Back home, I thumb-tacked my scorecard to the bulletin board. But I couldn’t look at it. I was not worthy. And over the next few months, the guilt just worsened – especially when I played with a friend, a very good lifelong golfer, and a very sweet guy. When I’d mentioned my ace when we reached the fifth, I’d seen his face cloud over. “I’ve never gotten a hole-in-one,” he said. I felt terrible.
So I decided to stop mentioning my ace – except to my philosophical Irish golfing buddy Michael, an even-headed native of County Clare, who, having served as my psychotherapeutic sounding board ever since I’d told him about my guilt-ridden hole in one, finally set my head on straight one day last summer.
“Look: The whole stupid game is luck,” he said, after sinking an improbably long putt. “If you hit a drive into a tree and it bounces back into the fairway, you don’t question that, right? If a great drive finds its way into the sand, you don’t question that, right? The golf gods give, the golf gods taketh away. And aces? Show me a single ace that didn’t need some luck, at some point. You shot a hole in one. The golf gods were smiling on you that day. Enjoy it.”
He was right, of course. And as I gave it further thought, my cloud of guilt began to lift. It so happened that, on the day I hit my hole-in-one, I was also teaching a history course about ancient Greece. And the plot of most Greek plays invariably involved a mortal being dealt a stroke of fate by a god. The drama in those great works of art didn’t involve the action of the gods. It involved the mortals’ reaction to it.
In my case, the gift was to stop stressing over a mis-hit iron and start really enjoying the walk I’m taking while I’m pausing to hit a small white ball.
Now my idea of the perfect golf hole is the one I played at Hotchkiss last summer, as the sun was setting, and I found myself, in a few short minutes playing the long downhill eighth, in the company of a tortoise, and then a rabbit, and then a woodchuck, and finally, a fawn. The perfect foursome.
Now my idea of the perfect round of golf is pulling off the highway at the sight of a weathered billboard reading “Maple Oaks Public Course, Exit 43,” and pulling the clubs from the trunk, and walking 18 with a retired grocer from Indiana, swapping stories and listening to the silence, neither of us keeping score. And my ultimate golf fantasy is to play 30 municipal courses in 30 states in 30 days, from Maine to Washington. I have the road map already laid out. I’m still looking for the VW Microbus van to sleep in on that ultimate pilgrimage of pleasure. And when I take it, I will be happy to stroll the bald fairways and rocky greens, following my ball wherever it might take me.
These days, I even allow myself to glance at my tacked-up scorecard, and savor that amazing little pencil-scrawled “1.” And I proudly tell the story of my ace in mixed company (guys who’ve gotten one, guys who haven’t.)
Maybe it was supernatural.

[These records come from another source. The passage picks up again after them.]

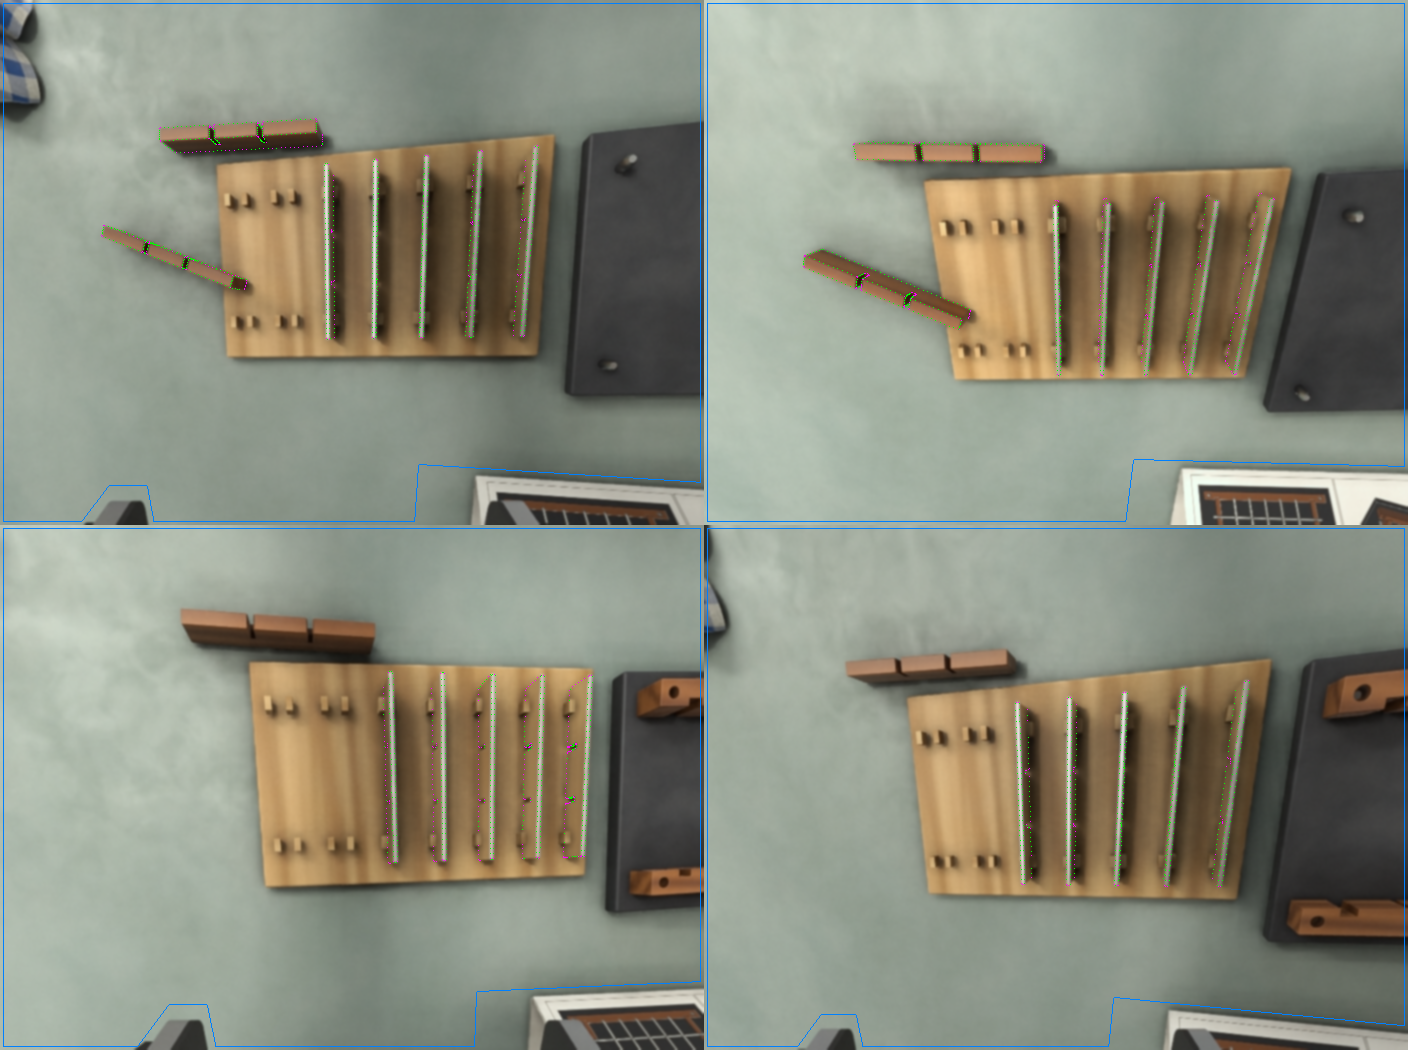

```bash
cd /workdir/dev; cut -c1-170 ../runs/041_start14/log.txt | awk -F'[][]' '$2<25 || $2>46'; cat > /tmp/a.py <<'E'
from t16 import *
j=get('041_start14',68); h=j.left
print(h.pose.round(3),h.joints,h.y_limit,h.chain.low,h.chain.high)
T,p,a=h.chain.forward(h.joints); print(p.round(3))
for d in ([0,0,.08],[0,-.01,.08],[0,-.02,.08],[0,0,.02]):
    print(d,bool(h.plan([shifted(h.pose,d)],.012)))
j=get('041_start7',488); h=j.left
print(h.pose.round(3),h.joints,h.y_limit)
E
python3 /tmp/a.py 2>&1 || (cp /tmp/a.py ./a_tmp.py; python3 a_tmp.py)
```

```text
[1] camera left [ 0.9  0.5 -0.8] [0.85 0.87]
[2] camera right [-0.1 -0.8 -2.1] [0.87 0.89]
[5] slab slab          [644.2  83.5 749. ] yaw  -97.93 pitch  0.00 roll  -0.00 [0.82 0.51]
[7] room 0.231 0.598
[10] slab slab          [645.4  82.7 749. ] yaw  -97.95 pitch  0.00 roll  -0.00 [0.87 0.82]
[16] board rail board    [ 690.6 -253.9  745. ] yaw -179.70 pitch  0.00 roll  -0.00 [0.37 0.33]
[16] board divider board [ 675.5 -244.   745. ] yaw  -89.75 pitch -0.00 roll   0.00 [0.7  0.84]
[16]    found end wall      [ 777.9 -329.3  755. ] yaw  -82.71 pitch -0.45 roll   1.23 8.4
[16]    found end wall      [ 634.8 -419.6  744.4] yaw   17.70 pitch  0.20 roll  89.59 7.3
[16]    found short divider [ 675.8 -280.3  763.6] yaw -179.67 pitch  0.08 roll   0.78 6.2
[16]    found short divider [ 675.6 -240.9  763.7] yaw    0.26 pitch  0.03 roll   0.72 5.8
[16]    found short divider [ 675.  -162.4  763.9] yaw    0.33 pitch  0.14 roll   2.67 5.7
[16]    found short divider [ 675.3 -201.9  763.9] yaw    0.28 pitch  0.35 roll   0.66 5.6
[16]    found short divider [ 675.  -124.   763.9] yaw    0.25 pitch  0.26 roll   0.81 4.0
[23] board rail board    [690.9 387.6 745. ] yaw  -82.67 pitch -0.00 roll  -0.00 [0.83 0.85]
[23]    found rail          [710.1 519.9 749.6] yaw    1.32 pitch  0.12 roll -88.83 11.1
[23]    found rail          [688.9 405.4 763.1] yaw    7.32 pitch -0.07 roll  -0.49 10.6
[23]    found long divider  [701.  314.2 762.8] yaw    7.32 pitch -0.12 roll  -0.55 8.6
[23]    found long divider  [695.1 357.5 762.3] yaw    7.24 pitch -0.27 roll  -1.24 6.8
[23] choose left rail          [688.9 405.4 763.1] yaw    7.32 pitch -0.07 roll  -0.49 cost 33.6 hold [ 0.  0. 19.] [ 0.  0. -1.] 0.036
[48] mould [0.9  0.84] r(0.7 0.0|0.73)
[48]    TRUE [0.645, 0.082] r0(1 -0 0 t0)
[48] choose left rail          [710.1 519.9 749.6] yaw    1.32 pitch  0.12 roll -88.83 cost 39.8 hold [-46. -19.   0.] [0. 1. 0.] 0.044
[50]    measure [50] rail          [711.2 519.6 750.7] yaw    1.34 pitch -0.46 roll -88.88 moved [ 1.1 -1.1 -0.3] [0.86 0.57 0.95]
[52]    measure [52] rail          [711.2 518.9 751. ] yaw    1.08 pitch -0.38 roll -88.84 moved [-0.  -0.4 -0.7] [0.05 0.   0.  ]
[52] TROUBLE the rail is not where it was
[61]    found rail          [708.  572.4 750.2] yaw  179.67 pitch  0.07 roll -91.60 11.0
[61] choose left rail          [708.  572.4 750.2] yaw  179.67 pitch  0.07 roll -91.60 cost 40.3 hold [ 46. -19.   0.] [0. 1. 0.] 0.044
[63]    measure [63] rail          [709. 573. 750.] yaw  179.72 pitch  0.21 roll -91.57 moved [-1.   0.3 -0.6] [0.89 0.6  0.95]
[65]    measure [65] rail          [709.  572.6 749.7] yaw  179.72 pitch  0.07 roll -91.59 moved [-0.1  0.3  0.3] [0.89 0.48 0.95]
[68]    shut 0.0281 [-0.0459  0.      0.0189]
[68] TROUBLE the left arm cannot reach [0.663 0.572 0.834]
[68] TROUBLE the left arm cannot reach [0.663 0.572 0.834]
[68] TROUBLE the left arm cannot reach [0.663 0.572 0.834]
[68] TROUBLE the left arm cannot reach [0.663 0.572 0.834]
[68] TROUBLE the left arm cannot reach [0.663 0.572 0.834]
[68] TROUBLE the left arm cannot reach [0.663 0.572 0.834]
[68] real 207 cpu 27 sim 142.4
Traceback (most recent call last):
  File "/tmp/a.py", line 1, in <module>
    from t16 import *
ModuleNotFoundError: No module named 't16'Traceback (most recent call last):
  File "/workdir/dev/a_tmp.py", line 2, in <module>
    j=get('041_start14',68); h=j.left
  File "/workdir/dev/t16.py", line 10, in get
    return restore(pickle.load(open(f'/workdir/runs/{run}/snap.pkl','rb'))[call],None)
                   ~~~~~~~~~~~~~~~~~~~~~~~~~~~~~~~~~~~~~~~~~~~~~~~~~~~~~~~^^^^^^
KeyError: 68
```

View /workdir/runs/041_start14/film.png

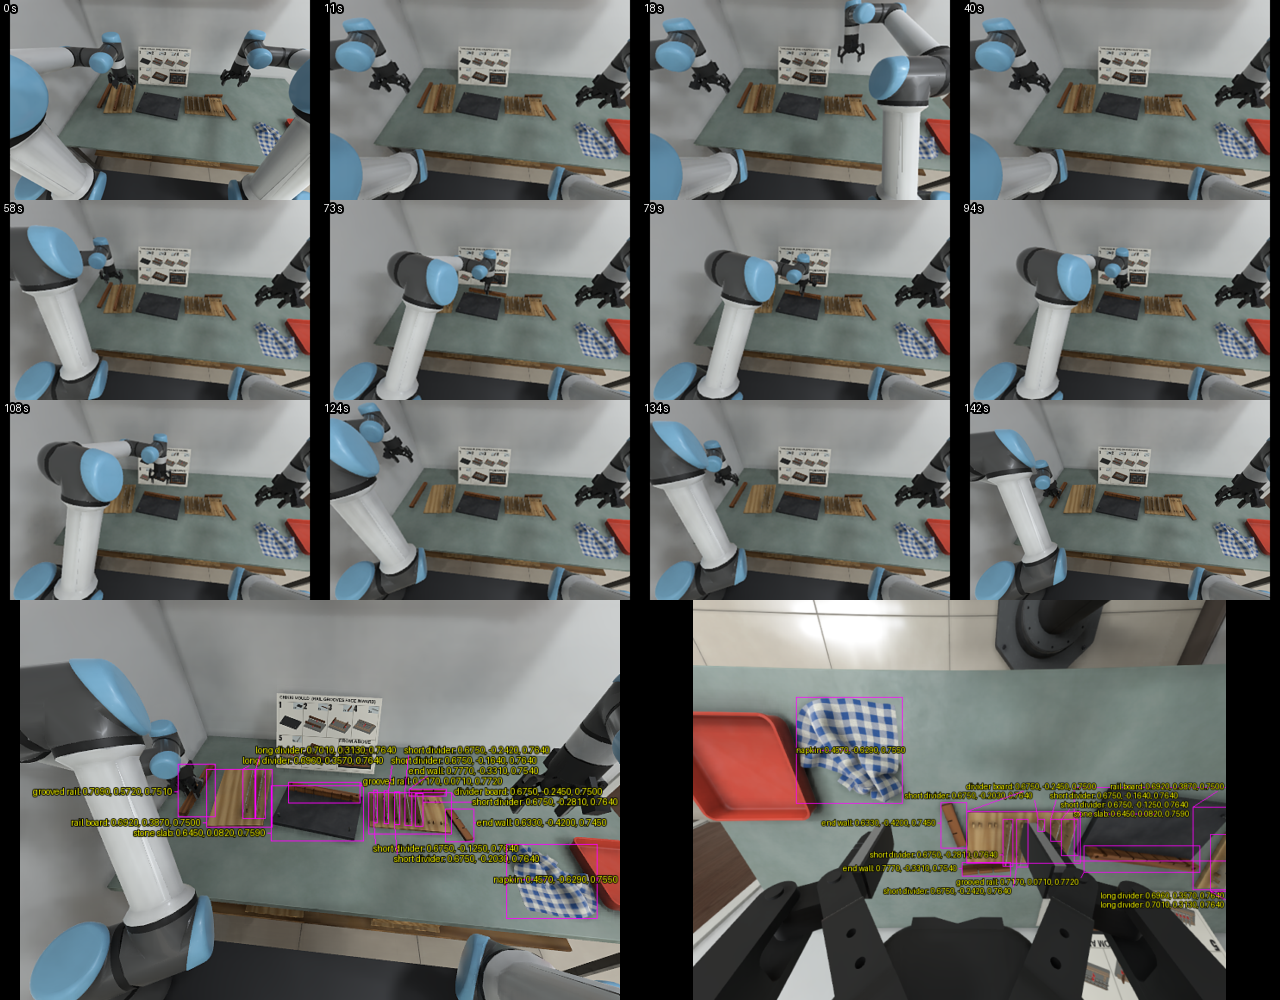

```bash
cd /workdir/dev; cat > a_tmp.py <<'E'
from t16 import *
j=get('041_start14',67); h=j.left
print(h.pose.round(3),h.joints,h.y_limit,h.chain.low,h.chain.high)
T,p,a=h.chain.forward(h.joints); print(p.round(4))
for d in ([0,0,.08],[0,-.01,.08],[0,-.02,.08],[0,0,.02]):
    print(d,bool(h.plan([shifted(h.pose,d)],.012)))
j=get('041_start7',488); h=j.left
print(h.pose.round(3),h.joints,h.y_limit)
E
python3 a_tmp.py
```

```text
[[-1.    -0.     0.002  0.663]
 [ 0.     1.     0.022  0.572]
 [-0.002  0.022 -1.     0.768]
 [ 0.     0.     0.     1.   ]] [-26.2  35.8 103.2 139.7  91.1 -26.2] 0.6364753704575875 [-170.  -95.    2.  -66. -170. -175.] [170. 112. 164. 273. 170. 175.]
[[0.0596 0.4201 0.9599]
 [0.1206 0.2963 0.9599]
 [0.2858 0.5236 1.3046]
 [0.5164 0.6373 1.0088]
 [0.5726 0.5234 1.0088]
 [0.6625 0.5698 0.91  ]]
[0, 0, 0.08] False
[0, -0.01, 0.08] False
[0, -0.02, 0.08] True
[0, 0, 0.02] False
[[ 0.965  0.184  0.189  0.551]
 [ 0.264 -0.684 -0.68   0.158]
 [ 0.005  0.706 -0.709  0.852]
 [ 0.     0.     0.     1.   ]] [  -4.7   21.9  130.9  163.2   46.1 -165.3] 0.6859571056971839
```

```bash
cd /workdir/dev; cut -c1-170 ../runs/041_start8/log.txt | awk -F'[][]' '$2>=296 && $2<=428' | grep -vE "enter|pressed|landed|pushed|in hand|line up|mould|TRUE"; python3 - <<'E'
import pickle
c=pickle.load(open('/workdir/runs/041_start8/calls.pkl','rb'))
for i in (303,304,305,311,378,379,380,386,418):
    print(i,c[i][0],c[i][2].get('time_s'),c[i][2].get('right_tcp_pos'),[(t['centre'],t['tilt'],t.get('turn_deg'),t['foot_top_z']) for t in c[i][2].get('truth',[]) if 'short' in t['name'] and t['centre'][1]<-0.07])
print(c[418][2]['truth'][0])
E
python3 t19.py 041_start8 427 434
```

Maybe the golf gods, watching me hack and duff my way through round after round, knowing I’ll probably never break 95 in my life, decided to give me one moment to savor. Or maybe it was pure, blind luck, although that’s not too shabby either. The great baseball manager Earl Weaver used to say You Make Your Luck, and who am I to argue with Earl Weaver?
Either way, I am finally at peace with my ace. Because any way you slice it, it was a hell of a shot.